Justement, les SDEnR réussissent généralement bien à mobiliser les élus et la société civile. A la fin, nous obtenons une vision collective sur le mix énergétique cible, à l’aide d’un atelier qui est toujours très apprécié : dans cet atelier, les participants ajustent les curseurs entre les énergies, ce qui permet une appropriation des enjeux et une responsabilisation.

Nous avons également des formats de sensibilisation qui fonctionnent bien, notamment des enquêtes sur l’acceptation des EnR ou encore l’atelier « Energie Mix » que j’ai déjà évoqué.

Au vu des épisodes énergétiques connus en 2022, est-ce qu’on aurait dû anticiper tout cela dès le début des années 2000 ?
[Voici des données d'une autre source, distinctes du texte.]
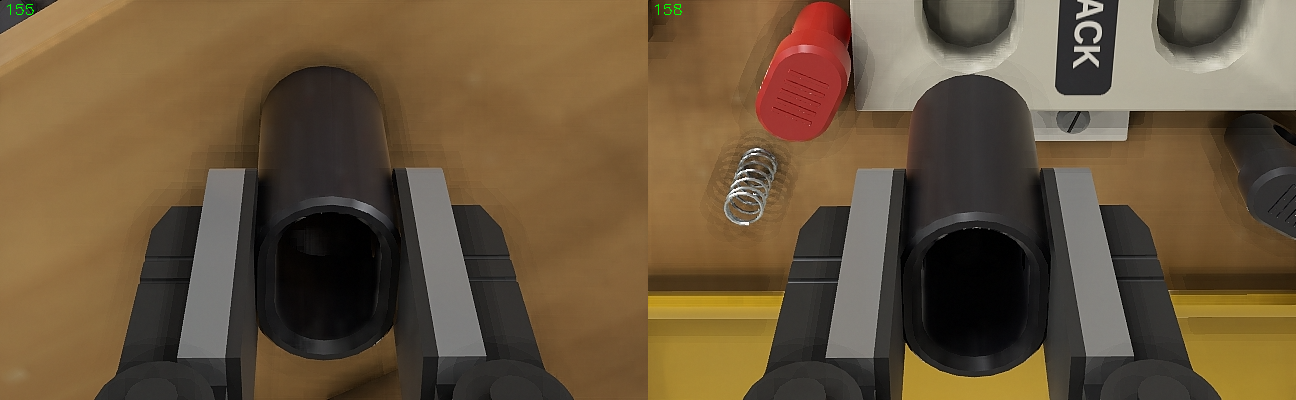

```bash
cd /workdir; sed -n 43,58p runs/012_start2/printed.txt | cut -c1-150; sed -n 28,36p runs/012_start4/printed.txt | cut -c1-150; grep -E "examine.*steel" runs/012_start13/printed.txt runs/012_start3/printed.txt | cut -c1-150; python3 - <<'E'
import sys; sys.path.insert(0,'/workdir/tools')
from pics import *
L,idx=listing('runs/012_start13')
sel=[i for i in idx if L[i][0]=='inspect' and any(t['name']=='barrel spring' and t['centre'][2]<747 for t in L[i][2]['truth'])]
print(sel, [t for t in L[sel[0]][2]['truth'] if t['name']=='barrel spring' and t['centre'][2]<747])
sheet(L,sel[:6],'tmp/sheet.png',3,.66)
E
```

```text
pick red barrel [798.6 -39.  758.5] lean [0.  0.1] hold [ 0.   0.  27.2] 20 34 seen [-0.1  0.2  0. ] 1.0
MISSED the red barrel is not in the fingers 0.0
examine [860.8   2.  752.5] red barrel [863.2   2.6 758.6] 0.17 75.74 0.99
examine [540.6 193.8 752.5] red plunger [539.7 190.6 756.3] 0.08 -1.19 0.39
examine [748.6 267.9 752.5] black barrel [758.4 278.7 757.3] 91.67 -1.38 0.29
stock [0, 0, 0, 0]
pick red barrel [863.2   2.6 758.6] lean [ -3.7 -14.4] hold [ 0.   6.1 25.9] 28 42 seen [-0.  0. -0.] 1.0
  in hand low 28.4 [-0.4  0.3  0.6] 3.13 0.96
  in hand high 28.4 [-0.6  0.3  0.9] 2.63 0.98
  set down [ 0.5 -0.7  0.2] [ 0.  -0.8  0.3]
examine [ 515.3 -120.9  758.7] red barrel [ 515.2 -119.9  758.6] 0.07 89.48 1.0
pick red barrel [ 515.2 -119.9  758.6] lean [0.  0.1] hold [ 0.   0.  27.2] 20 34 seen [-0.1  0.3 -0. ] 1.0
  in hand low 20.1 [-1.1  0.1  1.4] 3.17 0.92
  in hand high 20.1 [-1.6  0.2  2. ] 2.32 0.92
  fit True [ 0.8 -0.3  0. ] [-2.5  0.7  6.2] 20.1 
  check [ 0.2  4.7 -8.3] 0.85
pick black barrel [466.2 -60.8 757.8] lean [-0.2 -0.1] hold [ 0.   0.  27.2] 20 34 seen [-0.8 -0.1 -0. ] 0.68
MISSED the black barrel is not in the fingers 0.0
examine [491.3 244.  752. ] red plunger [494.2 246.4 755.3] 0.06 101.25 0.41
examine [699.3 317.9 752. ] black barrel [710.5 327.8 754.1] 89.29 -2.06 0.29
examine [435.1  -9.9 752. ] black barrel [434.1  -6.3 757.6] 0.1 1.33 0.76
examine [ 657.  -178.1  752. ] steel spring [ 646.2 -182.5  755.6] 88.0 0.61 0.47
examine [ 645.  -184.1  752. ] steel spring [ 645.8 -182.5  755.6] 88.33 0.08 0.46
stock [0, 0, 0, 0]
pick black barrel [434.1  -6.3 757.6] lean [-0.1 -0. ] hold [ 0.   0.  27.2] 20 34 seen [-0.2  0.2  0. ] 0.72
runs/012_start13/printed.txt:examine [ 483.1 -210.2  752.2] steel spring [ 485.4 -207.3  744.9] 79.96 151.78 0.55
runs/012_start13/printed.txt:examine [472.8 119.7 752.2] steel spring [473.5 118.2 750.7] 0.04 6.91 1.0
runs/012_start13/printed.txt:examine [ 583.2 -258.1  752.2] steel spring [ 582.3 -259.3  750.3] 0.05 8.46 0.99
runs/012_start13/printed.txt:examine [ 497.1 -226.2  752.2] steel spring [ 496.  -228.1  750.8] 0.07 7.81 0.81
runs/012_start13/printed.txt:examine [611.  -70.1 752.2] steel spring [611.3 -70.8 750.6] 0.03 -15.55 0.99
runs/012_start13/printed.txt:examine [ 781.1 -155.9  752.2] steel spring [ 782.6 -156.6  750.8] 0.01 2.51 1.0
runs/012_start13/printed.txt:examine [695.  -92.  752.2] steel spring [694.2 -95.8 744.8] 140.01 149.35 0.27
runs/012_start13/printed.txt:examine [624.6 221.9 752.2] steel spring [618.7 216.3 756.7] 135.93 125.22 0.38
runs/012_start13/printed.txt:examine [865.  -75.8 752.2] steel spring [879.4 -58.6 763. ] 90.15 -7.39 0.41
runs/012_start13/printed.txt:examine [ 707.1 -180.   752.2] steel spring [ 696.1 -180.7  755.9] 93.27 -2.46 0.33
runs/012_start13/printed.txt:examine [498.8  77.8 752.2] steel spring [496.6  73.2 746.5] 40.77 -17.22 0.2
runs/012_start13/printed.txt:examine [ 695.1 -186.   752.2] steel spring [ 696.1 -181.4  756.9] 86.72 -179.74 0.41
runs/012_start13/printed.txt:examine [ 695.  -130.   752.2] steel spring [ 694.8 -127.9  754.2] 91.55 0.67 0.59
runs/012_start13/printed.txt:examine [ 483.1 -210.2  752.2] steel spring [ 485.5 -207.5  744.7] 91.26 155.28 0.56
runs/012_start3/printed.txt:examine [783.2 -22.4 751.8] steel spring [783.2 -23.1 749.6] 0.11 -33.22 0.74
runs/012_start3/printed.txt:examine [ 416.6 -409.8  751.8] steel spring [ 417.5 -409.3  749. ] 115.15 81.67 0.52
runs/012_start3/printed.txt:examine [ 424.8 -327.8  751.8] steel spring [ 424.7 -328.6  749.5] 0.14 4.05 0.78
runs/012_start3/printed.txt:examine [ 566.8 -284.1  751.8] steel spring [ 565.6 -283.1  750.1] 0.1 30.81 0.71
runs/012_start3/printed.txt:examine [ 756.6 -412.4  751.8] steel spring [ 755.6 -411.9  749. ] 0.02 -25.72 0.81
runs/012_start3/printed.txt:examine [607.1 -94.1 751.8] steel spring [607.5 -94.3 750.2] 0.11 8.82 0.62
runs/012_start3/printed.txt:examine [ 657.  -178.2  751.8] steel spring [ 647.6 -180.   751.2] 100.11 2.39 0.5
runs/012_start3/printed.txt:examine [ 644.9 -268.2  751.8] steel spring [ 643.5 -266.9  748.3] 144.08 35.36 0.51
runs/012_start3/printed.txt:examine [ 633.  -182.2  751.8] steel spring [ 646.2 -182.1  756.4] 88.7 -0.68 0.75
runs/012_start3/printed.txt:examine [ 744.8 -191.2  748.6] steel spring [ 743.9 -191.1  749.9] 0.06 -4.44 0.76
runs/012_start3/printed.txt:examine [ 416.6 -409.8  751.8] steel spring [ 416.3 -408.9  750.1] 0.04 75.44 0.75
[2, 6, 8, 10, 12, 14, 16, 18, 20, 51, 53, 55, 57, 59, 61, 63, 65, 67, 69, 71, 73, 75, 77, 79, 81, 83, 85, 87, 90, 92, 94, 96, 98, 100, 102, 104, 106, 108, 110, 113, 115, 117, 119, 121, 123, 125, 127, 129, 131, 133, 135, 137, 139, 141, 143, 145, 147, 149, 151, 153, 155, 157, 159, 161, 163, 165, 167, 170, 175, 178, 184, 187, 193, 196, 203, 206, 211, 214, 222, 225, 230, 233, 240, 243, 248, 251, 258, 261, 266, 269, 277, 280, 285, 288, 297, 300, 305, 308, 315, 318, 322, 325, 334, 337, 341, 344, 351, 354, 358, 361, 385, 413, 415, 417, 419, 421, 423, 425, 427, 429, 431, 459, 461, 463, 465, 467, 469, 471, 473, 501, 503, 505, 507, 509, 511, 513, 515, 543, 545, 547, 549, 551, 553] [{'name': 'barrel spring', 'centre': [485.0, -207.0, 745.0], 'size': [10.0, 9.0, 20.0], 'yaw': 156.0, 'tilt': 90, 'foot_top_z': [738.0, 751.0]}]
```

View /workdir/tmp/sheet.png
L’anticipation du mix énergétique n’est pas nouvelle, et même avant la première Planification Pluriannuelle de l’Energie en 2016, l’Etat commandait des rapports stratégiques notamment à ses opérateurs (RTE, ENEDIS, etc.). Cela n’empêche pas l’Etat français d’être grandement en retard (seul Etat Européen n’ayant pas atteint ses objectifs de développement des EnR, ce qui va nous coûter collectivement cher…1). Mais la grande nouveauté et une source d’espoir, c’est la planification à l’échelle locale, qui n’était envisagée que par certains élus moteurs et militants jusqu’à très récemment. Je pense effectivement qu’il aurait été utile d’élaborer les SDEnR en même temps que les plans climat, dès 2015. Nous avons probablement perdu du temps. Mais le travail effectué aujourd’hui permettra sans doute de mieux se préparer à la décennie 2030, car les défis de 2030 ne promettent pas d’être plus simples que ceux connus l’année dernière !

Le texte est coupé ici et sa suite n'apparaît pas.